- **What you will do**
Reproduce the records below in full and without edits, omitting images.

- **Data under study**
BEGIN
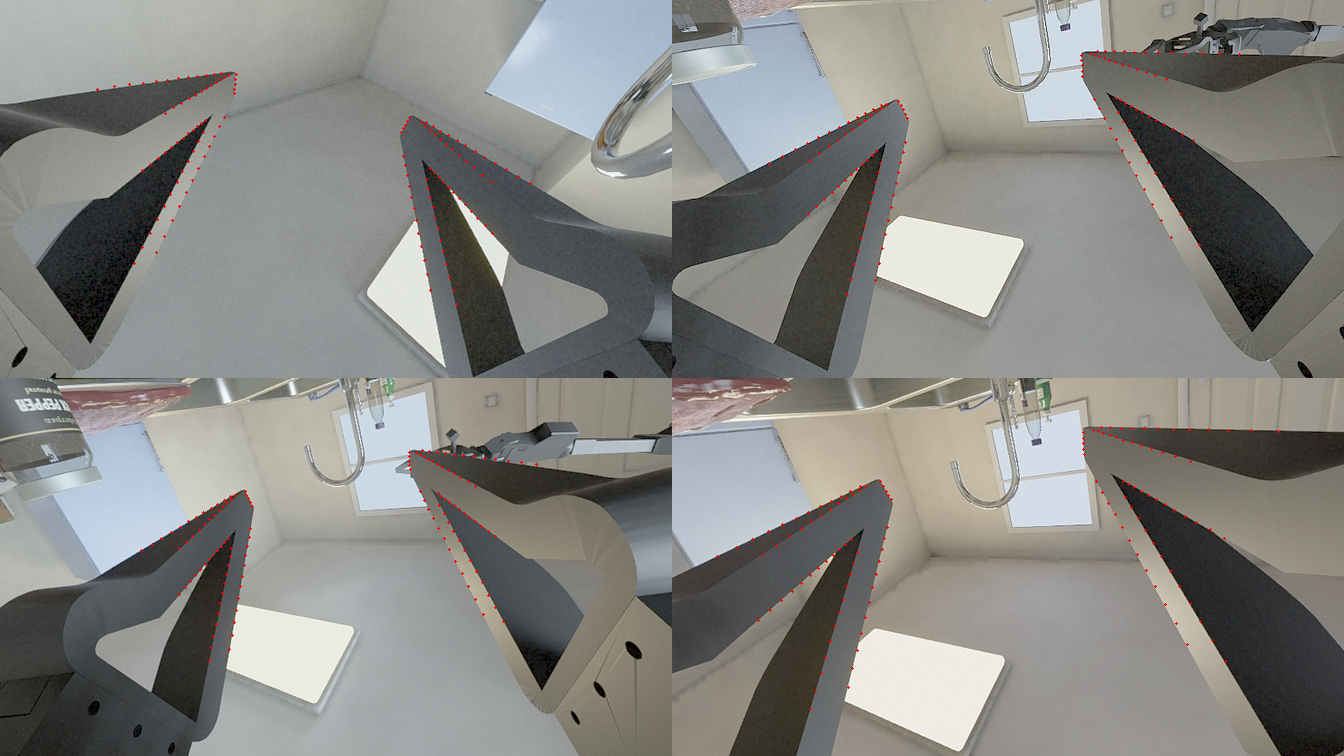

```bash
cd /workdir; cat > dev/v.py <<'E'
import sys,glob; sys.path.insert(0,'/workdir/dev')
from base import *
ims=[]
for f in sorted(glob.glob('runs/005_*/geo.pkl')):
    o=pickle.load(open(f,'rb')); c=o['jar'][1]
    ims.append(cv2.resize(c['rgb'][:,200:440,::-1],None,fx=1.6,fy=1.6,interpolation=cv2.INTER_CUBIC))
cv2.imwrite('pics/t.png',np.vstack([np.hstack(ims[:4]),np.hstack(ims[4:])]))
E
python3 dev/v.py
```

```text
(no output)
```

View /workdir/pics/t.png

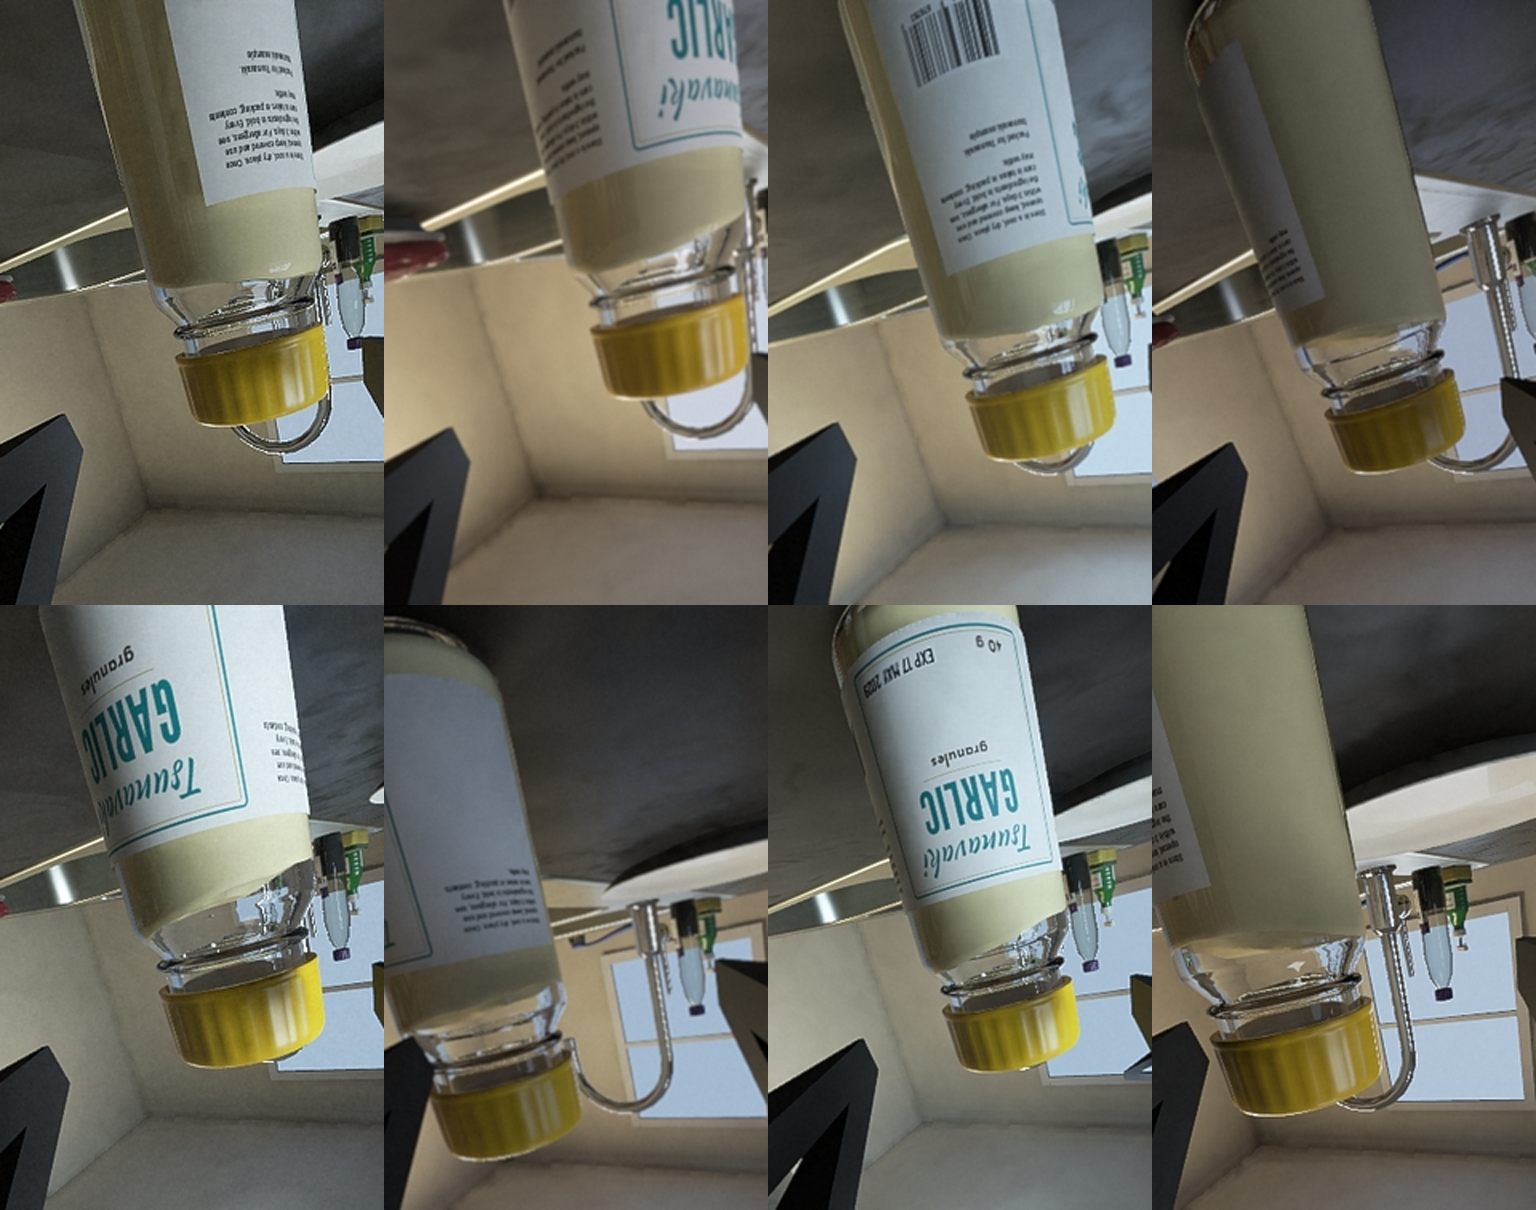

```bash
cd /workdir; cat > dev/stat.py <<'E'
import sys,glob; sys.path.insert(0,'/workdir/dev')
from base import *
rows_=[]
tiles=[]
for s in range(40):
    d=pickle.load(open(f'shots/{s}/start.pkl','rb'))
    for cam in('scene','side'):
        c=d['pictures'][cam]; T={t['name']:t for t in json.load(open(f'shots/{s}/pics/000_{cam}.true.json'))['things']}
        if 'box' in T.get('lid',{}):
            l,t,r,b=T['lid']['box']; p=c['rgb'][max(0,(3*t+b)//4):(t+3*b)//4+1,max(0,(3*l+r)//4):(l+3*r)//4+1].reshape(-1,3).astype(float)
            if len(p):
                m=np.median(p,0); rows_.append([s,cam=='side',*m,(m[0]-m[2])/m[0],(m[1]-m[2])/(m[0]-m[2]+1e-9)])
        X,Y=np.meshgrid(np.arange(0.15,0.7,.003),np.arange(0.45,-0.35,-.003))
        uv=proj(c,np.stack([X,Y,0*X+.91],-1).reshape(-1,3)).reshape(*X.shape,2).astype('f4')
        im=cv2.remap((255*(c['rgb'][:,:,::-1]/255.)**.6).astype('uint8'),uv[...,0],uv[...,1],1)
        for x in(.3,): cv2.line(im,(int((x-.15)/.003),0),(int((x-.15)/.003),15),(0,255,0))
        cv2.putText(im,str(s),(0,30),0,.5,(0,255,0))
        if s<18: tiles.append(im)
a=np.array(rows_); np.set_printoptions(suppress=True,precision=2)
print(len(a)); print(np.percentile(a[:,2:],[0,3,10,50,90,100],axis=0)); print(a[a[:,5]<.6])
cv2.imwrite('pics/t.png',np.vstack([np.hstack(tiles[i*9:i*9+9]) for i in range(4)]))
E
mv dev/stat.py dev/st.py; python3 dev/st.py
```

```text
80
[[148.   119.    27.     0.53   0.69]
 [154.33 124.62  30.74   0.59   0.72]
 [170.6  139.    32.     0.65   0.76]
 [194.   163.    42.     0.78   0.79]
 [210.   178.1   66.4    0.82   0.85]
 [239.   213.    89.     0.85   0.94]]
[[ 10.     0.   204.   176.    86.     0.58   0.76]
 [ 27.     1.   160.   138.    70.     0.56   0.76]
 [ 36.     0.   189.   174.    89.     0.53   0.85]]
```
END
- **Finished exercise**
```bash
cd /workdir; cat > dev/v.py <<'E'
import sys,glob; sys.path.insert(0,'/workdir/dev')
from base import *
ims=[]
for f in sorted(glob.glob('runs/005_*/geo.pkl')):
    o=pickle.load(open(f,'rb')); c=o['jar'][1]
    ims.append(cv2.resize(c['rgb'][:,200:440,::-1],None,fx=1.6,fy=1.6,interpolation=cv2.INTER_CUBIC))
cv2.imwrite('pics/t.png',np.vstack([np.hstack(ims[:4]),np.hstack(ims[4:])]))
E
python3 dev/v.py
```

```text
(no output)
```

View /workdir/pics/t.png


```bash
cd /workdir; cat > dev/stat.py <<'E'
import sys,glob; sys.path.insert(0,'/workdir/dev')
from base import *
rows_=[]
tiles=[]
for s in range(40):
    d=pickle.load(open(f'shots/{s}/start.pkl','rb'))
    for cam in('scene','side'):
        c=d['pictures'][cam]; T={t['name']:t for t in json.load(open(f'shots/{s}/pics/000_{cam}.true.json'))['things']}
        if 'box' in T.get('lid',{}):
            l,t,r,b=T['lid']['box']; p=c['rgb'][max(0,(3*t+b)//4):(t+3*b)//4+1,max(0,(3*l+r)//4):(l+3*r)//4+1].reshape(-1,3).astype(float)
            if len(p):
                m=np.median(p,0); rows_.append([s,cam=='side',*m,(m[0]-m[2])/m[0],(m[1]-m[2])/(m[0]-m[2]+1e-9)])
        X,Y=np.meshgrid(np.arange(0.15,0.7,.003),np.arange(0.45,-0.35,-.003))
        uv=proj(c,np.stack([X,Y,0*X+.91],-1).reshape(-1,3)).reshape(*X.shape,2).astype('f4')
        im=cv2.remap((255*(c['rgb'][:,:,::-1]/255.)**.6).astype('uint8'),uv[...,0],uv[...,1],1)
        for x in(.3,): cv2.line(im,(int((x-.15)/.003),0),(int((x-.15)/.003),15),(0,255,0))
        cv2.putText(im,str(s),(0,30),0,.5,(0,255,0))
        if s<18: tiles.append(im)
a=np.array(rows_); np.set_printoptions(suppress=True,precision=2)
print(len(a)); print(np.percentile(a[:,2:],[0,3,10,50,90,100],axis=0)); print(a[a[:,5]<.6])
cv2.imwrite('pics/t.png',np.vstack([np.hstack(tiles[i*9:i*9+9]) for i in range(4)]))
E
mv dev/stat.py dev/st.py; python3 dev/st.py
```

```text
80
[[148.   119.    27.     0.53   0.69]
 [154.33 124.62  30.74   0.59   0.72]
 [170.6  139.    32.     0.65   0.76]
 [194.   163.    42.     0.78   0.79]
 [210.   178.1   66.4    0.82   0.85]
 [239.   213.    89.     0.85   0.94]]
[[ 10.     0.   204.   176.    86.     0.58   0.76]
 [ 27.     1.   160.   138.    70.     0.56   0.76]
 [ 36.     0.   189.   174.    89.     0.53   0.85]]
```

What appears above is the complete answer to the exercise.